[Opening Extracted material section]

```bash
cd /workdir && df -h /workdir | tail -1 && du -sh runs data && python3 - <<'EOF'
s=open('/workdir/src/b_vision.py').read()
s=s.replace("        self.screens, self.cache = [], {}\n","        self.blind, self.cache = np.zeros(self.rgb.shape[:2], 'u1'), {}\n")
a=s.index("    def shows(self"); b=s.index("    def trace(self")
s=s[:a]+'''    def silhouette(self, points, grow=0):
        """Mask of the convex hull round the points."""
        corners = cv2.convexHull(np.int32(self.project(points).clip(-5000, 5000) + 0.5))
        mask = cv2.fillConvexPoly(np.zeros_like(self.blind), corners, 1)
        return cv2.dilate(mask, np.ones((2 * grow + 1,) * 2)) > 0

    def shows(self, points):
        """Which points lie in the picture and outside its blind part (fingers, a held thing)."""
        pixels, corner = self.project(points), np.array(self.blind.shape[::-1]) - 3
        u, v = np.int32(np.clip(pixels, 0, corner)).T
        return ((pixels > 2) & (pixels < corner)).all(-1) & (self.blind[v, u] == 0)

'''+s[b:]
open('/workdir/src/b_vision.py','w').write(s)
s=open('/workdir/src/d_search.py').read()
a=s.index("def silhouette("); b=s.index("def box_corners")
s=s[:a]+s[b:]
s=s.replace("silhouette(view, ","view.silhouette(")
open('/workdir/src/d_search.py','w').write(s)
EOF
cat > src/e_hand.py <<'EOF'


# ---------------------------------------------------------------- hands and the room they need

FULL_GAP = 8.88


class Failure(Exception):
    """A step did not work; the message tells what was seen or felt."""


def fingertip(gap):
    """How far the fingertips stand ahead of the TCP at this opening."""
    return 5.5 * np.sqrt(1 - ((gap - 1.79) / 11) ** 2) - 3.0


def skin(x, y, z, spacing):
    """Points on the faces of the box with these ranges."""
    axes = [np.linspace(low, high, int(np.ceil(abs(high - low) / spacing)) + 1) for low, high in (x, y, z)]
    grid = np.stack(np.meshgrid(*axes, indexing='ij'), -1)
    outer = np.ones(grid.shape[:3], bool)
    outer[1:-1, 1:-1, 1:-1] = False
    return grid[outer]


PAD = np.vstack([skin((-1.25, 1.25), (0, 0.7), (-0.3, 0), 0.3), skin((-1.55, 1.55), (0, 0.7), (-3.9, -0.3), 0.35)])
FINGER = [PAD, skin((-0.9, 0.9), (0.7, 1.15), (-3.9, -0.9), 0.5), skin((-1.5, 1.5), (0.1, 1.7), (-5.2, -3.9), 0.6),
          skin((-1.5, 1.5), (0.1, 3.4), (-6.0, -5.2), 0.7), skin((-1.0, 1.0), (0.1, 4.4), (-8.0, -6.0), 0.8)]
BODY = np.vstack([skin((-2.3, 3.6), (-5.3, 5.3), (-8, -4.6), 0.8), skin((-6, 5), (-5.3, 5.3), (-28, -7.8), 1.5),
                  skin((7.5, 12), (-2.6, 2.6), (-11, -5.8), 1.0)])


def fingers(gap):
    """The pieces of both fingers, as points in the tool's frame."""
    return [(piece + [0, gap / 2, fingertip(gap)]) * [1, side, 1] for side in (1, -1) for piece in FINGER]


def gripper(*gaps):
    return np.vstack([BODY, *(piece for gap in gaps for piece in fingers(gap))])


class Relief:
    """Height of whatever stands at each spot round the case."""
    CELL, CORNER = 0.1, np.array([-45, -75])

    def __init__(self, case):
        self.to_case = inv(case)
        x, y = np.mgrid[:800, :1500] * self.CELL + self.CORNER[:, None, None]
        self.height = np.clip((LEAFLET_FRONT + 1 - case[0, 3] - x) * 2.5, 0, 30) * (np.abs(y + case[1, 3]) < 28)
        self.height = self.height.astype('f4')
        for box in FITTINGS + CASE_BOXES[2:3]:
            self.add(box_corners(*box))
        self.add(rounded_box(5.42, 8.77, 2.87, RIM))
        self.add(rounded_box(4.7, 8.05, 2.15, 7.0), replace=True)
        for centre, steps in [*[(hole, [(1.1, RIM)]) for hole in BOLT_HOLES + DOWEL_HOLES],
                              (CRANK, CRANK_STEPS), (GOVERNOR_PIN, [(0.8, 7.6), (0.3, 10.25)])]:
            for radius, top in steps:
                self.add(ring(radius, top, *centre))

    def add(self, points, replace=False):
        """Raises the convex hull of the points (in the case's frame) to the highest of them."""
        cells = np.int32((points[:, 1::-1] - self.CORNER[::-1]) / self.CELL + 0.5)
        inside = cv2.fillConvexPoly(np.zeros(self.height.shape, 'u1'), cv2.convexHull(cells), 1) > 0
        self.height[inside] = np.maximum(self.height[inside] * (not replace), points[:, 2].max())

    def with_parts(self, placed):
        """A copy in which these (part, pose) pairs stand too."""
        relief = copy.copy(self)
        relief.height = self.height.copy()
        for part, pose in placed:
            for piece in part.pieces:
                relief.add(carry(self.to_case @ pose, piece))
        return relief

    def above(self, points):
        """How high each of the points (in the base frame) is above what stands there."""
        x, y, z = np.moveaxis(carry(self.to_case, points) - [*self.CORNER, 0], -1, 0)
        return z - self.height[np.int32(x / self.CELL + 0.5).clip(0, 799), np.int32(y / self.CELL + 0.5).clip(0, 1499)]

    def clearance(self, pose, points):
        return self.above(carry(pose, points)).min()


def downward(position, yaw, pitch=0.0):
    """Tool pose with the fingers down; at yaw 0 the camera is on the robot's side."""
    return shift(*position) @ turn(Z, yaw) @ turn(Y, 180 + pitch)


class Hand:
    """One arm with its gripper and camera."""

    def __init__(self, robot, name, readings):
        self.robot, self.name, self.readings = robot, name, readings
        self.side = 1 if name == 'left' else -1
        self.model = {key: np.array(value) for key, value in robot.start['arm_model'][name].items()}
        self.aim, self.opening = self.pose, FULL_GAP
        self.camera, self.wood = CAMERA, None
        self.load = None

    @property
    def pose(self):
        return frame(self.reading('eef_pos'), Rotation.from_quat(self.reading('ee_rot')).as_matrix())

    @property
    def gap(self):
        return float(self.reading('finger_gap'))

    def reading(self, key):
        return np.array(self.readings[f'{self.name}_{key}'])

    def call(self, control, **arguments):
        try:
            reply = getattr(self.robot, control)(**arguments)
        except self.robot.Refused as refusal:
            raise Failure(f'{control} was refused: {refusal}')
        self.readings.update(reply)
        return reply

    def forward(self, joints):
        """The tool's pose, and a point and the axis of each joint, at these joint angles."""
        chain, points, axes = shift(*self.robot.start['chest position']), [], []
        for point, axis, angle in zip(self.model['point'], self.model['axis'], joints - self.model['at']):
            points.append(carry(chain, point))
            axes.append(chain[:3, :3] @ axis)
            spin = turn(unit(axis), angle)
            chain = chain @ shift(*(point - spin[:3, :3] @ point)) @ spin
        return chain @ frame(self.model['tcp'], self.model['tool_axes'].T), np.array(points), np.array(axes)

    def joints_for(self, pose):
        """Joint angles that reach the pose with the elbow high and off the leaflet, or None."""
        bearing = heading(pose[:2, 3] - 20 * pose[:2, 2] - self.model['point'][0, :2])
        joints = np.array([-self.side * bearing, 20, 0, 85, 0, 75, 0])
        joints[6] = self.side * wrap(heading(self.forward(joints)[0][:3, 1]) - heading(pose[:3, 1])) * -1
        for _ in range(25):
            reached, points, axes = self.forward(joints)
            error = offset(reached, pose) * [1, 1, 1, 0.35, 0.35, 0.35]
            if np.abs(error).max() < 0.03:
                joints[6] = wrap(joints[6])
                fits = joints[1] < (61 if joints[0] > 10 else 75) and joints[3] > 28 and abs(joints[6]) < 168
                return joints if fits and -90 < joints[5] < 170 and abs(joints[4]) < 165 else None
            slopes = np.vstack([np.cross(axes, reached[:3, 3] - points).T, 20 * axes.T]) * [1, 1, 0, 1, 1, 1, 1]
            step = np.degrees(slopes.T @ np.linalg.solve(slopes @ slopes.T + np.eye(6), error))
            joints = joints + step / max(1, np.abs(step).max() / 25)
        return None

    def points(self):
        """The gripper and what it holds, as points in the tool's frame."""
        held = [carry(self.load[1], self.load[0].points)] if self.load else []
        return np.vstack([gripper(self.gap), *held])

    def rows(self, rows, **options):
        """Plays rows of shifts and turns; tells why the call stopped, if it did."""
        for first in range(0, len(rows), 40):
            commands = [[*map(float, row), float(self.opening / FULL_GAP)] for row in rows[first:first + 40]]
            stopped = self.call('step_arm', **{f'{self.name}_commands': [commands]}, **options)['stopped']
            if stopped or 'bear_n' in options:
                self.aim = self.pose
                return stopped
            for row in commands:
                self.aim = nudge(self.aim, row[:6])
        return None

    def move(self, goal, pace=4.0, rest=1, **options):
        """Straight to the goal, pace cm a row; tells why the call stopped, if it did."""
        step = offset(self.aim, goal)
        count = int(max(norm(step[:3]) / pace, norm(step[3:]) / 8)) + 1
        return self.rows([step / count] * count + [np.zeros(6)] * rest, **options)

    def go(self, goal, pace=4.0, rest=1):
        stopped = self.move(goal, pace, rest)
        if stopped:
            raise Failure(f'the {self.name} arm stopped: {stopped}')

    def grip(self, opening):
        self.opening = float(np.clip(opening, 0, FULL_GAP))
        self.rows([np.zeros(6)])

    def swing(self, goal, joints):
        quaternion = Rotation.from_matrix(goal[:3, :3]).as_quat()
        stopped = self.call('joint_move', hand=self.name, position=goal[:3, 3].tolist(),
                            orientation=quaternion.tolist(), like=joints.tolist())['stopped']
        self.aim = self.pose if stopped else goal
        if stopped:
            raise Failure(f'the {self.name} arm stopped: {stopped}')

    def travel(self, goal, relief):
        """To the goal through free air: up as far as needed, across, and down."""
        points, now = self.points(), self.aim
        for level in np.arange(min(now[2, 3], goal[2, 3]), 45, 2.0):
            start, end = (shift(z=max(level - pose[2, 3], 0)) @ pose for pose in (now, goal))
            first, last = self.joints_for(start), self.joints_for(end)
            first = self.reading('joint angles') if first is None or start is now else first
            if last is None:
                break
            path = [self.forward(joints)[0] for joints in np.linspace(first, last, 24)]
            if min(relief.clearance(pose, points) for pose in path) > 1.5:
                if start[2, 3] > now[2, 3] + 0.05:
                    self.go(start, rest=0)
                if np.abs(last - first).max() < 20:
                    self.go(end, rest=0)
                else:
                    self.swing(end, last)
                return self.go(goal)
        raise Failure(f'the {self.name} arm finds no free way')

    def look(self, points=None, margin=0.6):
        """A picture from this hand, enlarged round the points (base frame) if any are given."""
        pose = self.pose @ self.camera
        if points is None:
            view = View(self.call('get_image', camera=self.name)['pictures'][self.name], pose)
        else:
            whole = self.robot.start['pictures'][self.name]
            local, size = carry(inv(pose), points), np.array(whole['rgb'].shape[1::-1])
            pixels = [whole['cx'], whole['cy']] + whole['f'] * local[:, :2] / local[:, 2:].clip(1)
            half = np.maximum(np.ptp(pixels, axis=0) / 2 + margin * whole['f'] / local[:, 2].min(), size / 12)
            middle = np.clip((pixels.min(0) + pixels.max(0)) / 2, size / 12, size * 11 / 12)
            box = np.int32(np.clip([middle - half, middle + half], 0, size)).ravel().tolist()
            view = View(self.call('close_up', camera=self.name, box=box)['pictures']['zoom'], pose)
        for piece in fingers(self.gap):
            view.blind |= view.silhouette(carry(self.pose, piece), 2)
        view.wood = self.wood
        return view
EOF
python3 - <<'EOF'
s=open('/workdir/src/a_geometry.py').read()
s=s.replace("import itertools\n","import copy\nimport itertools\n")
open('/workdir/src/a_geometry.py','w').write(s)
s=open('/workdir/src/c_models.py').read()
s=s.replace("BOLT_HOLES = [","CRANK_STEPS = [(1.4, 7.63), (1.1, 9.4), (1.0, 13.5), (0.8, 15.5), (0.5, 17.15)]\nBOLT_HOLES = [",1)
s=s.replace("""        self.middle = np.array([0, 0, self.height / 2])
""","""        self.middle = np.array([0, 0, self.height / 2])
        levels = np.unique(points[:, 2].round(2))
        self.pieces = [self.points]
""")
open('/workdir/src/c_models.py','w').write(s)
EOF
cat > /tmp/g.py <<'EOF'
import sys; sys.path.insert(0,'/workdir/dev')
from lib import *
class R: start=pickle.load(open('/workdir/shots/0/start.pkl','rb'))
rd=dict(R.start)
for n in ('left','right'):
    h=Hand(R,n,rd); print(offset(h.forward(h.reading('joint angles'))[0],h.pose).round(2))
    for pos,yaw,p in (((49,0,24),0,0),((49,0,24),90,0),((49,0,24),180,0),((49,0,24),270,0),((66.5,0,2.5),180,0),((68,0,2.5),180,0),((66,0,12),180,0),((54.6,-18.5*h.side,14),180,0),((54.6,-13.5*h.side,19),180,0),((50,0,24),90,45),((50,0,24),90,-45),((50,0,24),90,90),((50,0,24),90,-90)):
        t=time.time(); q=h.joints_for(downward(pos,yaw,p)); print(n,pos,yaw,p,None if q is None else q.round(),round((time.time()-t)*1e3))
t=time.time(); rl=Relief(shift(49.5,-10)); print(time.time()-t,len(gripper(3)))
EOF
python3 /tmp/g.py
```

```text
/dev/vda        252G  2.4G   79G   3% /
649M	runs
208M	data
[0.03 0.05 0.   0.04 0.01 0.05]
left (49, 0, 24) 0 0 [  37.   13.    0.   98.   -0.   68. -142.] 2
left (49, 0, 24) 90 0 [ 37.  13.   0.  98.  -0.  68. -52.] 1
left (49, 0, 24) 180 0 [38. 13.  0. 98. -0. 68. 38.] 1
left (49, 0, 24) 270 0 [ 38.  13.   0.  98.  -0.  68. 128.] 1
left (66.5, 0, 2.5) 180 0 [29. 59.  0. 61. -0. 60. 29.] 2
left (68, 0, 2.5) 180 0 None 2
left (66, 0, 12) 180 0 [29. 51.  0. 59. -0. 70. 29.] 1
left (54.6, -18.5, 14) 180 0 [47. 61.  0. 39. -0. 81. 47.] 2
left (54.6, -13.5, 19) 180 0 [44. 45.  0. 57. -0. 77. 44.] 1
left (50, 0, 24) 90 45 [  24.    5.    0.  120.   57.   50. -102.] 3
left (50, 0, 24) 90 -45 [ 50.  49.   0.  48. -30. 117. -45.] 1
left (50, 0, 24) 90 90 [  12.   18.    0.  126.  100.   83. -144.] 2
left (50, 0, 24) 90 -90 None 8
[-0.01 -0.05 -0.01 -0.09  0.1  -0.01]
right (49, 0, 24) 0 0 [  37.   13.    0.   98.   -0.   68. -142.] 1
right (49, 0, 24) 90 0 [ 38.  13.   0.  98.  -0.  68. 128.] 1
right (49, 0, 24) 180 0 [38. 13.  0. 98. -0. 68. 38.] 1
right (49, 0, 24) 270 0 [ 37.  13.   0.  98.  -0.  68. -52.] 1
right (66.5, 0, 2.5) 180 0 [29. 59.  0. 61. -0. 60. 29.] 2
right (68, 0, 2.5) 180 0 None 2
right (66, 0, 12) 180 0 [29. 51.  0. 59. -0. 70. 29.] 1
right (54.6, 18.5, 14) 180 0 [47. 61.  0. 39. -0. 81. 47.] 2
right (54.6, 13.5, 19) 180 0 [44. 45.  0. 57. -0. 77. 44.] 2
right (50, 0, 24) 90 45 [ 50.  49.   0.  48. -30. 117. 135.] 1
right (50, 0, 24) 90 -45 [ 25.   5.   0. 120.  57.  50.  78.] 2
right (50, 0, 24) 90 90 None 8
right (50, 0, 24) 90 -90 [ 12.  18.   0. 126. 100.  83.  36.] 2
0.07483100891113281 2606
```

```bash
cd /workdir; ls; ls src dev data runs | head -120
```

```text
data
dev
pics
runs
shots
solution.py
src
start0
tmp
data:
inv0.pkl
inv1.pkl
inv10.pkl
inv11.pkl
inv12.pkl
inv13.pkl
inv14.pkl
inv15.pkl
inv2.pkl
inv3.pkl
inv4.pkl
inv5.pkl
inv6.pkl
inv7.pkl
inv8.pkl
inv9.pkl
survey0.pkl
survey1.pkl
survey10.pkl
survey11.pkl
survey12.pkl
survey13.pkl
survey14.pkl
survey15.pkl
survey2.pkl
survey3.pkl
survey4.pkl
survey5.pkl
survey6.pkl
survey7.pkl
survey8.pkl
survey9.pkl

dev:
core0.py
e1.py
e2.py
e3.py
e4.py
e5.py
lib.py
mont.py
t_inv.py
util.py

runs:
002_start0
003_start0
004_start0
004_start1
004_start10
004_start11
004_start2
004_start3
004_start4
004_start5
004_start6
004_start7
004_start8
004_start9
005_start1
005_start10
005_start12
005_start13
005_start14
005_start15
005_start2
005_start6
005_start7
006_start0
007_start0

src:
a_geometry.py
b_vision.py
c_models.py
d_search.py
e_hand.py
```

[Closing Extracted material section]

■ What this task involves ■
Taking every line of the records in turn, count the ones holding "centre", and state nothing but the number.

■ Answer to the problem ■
2